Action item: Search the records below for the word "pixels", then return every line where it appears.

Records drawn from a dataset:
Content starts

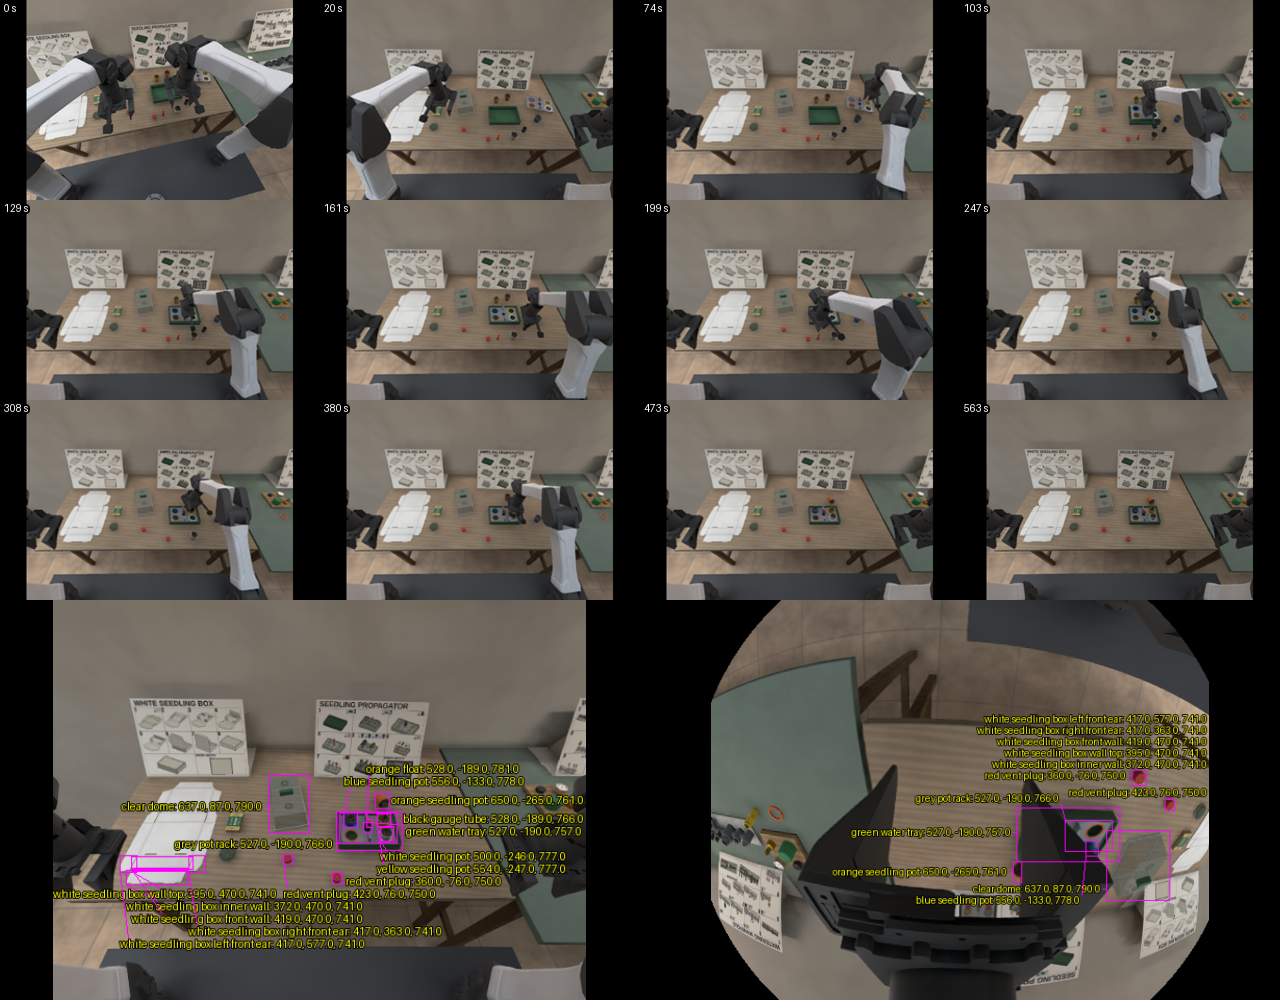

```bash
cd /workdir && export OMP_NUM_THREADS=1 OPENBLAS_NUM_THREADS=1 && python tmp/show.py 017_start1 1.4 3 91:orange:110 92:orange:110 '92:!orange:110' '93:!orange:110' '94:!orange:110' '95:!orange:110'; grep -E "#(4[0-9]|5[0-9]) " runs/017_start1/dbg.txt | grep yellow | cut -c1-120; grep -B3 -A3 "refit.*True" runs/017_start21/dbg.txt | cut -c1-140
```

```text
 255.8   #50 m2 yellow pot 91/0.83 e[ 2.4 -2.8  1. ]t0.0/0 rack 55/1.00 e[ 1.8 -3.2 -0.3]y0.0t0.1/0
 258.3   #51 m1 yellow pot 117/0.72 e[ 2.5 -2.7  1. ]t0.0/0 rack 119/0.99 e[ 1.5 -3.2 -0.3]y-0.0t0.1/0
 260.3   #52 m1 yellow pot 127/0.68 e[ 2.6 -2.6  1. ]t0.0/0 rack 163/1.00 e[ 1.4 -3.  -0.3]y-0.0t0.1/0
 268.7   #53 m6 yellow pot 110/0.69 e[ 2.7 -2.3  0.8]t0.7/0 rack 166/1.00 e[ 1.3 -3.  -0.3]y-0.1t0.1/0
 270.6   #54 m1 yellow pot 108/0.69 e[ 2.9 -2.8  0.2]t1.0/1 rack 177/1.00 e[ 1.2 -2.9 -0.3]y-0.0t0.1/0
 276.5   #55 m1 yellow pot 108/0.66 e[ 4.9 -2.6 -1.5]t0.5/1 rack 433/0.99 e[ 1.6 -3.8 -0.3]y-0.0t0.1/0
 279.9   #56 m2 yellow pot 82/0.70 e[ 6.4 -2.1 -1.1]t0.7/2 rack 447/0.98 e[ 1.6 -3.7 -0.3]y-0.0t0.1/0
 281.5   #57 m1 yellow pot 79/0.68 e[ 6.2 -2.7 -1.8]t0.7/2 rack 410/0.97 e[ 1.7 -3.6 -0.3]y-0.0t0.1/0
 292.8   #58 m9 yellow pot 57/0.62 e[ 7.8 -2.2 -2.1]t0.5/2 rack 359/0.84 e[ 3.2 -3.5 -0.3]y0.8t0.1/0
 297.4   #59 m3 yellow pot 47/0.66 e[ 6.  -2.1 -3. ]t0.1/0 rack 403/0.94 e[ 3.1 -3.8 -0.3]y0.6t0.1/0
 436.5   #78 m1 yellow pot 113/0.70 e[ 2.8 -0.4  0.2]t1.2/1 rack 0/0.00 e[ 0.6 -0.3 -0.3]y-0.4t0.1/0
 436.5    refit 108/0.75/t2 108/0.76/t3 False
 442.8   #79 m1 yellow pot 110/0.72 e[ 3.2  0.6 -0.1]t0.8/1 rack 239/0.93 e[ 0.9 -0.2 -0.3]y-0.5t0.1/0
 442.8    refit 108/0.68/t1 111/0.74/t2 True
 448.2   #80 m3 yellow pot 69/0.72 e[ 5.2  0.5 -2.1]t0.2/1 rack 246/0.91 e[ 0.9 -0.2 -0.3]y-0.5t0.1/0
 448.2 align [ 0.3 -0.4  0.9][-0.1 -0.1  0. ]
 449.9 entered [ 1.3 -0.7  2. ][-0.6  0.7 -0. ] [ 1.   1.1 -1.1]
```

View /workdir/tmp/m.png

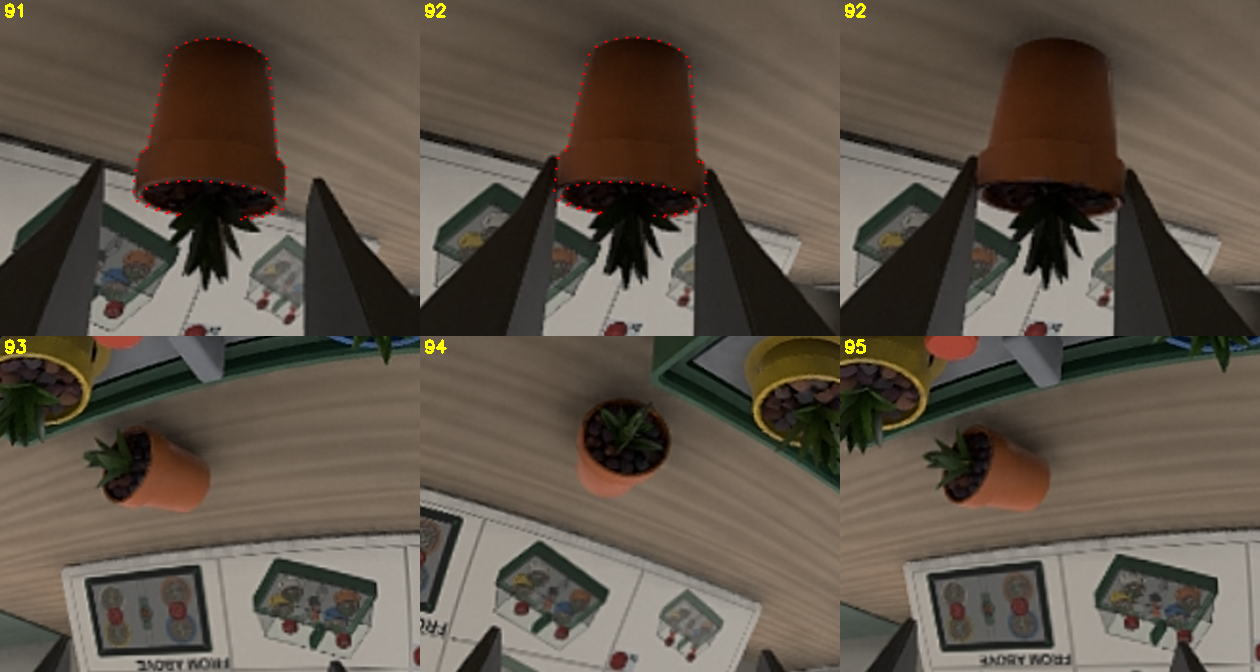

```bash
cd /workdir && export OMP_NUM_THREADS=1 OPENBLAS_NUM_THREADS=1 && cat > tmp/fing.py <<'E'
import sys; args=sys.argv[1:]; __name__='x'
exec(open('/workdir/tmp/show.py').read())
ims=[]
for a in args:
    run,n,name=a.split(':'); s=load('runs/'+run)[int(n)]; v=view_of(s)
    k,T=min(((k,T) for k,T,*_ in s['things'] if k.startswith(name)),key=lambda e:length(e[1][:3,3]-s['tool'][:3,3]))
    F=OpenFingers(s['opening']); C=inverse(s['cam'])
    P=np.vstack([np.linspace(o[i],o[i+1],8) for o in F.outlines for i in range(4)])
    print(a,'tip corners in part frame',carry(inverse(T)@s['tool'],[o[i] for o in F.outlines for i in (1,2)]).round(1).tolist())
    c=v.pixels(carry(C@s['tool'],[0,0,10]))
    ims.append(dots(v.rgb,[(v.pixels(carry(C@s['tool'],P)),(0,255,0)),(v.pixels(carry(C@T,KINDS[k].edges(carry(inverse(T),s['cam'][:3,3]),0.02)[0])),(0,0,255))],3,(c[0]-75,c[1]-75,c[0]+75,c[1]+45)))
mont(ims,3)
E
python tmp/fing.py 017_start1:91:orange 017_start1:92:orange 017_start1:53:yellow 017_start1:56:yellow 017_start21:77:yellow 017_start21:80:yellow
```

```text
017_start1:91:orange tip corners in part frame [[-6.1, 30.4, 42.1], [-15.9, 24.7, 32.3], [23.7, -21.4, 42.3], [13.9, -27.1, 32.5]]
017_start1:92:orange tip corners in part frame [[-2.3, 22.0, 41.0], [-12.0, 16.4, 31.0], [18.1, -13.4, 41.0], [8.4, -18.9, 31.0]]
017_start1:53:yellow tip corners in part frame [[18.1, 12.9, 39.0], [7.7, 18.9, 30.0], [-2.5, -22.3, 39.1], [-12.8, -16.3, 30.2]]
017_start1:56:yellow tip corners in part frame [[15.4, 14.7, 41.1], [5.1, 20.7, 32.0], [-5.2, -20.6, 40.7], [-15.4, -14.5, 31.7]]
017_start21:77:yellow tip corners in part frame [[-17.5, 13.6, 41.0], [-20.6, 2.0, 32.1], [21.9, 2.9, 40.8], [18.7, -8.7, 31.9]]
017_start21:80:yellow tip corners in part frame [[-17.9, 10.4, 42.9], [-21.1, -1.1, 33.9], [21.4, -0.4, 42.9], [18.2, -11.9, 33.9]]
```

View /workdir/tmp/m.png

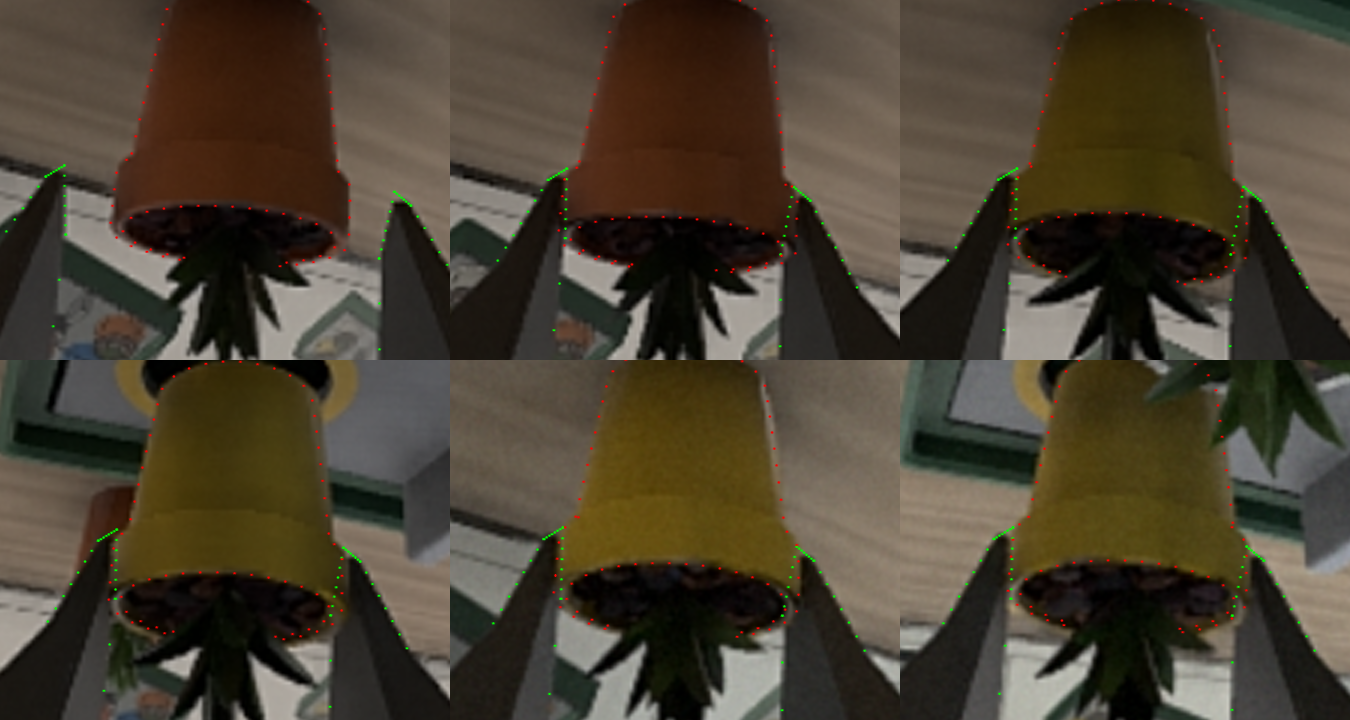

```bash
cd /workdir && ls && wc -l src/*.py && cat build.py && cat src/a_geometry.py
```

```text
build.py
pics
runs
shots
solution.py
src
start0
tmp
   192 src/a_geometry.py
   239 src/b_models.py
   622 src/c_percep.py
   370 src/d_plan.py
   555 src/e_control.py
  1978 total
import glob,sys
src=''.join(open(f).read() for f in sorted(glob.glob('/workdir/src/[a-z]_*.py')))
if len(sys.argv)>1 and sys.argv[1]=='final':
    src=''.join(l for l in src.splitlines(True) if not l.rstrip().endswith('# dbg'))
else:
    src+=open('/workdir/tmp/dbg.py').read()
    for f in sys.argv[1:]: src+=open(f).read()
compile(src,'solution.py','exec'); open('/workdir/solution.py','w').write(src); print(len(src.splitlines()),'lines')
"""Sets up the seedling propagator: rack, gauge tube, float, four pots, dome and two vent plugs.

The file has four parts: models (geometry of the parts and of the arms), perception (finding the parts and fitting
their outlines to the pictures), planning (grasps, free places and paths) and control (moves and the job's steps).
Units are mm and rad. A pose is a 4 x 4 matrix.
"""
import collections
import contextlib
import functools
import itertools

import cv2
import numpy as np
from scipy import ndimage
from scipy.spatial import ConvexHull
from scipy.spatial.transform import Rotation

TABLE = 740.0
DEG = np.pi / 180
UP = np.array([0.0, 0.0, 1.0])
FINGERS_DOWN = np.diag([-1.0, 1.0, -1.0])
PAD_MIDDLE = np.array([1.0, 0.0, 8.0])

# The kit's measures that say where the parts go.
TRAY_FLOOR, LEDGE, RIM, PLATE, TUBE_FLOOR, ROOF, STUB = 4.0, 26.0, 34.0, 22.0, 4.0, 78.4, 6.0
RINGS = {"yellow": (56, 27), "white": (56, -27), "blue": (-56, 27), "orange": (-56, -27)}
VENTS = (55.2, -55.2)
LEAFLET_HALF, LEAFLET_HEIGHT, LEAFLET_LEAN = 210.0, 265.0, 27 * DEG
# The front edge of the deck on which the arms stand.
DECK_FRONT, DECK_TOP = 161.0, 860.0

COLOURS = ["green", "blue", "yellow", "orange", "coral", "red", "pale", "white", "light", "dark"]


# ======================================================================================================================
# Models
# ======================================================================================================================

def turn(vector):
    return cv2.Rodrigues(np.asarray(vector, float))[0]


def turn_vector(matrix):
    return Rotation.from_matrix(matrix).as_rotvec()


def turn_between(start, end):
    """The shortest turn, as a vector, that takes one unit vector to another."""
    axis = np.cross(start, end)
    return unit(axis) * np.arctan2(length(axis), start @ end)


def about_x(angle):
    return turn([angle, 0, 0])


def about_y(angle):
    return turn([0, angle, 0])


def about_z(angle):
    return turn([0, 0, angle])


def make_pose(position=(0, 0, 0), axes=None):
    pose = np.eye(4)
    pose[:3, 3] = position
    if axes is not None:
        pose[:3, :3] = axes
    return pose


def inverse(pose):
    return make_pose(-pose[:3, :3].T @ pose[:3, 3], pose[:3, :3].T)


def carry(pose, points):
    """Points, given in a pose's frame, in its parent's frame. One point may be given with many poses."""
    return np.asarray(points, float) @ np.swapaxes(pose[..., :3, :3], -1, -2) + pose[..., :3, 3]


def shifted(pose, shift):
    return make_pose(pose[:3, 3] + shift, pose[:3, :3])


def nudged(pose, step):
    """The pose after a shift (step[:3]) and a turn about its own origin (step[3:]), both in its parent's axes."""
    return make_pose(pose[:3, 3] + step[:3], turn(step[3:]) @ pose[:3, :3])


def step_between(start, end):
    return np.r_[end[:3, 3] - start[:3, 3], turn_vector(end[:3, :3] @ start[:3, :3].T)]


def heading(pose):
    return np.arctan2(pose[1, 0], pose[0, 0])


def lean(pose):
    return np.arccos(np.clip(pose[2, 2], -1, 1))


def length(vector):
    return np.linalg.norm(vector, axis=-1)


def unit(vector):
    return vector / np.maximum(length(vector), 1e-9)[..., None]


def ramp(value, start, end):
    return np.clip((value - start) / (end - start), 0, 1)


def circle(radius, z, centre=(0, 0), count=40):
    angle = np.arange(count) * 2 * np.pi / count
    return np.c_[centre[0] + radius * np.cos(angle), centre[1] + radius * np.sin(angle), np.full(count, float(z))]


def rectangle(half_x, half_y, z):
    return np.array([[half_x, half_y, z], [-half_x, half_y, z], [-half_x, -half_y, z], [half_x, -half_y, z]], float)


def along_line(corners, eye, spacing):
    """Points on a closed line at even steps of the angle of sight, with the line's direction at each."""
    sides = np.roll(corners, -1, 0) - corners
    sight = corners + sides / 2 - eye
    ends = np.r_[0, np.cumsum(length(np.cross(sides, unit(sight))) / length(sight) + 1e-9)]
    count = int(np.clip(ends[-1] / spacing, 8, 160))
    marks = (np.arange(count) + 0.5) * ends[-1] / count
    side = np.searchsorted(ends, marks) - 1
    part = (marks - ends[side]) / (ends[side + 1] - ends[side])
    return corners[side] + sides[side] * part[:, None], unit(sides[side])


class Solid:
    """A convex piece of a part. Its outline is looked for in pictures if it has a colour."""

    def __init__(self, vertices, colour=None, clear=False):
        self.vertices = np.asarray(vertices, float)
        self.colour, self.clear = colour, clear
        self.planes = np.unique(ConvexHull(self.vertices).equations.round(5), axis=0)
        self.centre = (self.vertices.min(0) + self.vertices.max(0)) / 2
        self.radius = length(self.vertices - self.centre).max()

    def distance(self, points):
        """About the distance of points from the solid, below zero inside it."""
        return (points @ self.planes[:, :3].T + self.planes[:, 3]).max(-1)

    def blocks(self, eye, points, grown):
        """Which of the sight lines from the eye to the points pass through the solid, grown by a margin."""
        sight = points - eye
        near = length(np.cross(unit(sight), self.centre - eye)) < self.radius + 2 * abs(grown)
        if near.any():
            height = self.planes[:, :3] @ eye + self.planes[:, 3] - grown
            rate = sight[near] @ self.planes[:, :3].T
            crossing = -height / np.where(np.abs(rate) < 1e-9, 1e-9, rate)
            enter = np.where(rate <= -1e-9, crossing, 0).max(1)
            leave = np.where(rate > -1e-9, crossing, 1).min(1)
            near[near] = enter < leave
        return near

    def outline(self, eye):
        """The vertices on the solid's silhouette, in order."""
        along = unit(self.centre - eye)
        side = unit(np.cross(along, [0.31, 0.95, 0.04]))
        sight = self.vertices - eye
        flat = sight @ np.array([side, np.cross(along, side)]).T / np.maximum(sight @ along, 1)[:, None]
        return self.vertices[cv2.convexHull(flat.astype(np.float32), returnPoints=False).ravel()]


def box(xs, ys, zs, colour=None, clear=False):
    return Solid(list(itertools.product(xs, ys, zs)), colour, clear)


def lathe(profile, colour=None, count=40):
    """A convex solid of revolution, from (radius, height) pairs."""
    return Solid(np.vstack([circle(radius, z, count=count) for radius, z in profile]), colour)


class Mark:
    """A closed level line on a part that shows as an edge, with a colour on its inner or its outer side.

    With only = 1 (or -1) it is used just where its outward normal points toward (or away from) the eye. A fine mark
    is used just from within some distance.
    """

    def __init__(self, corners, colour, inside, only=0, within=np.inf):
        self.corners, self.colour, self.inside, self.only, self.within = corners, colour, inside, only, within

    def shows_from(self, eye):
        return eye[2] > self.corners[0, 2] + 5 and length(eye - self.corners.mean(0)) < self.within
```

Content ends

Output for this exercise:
    c=v.pixels(carry(C@s['tool'],[0,0,10]))
    ims.append(dots(v.rgb,[(v.pixels(carry(C@s['tool'],P)),(0,255,0)),(v.pixels(carry(C@T,KINDS[k].edges(carry(inverse(T),s['cam'][:3,3]),0.02)[0])),(0,0,255))],3,(c[0]-75,c[1]-75,c[0]+75,c[1]+45)))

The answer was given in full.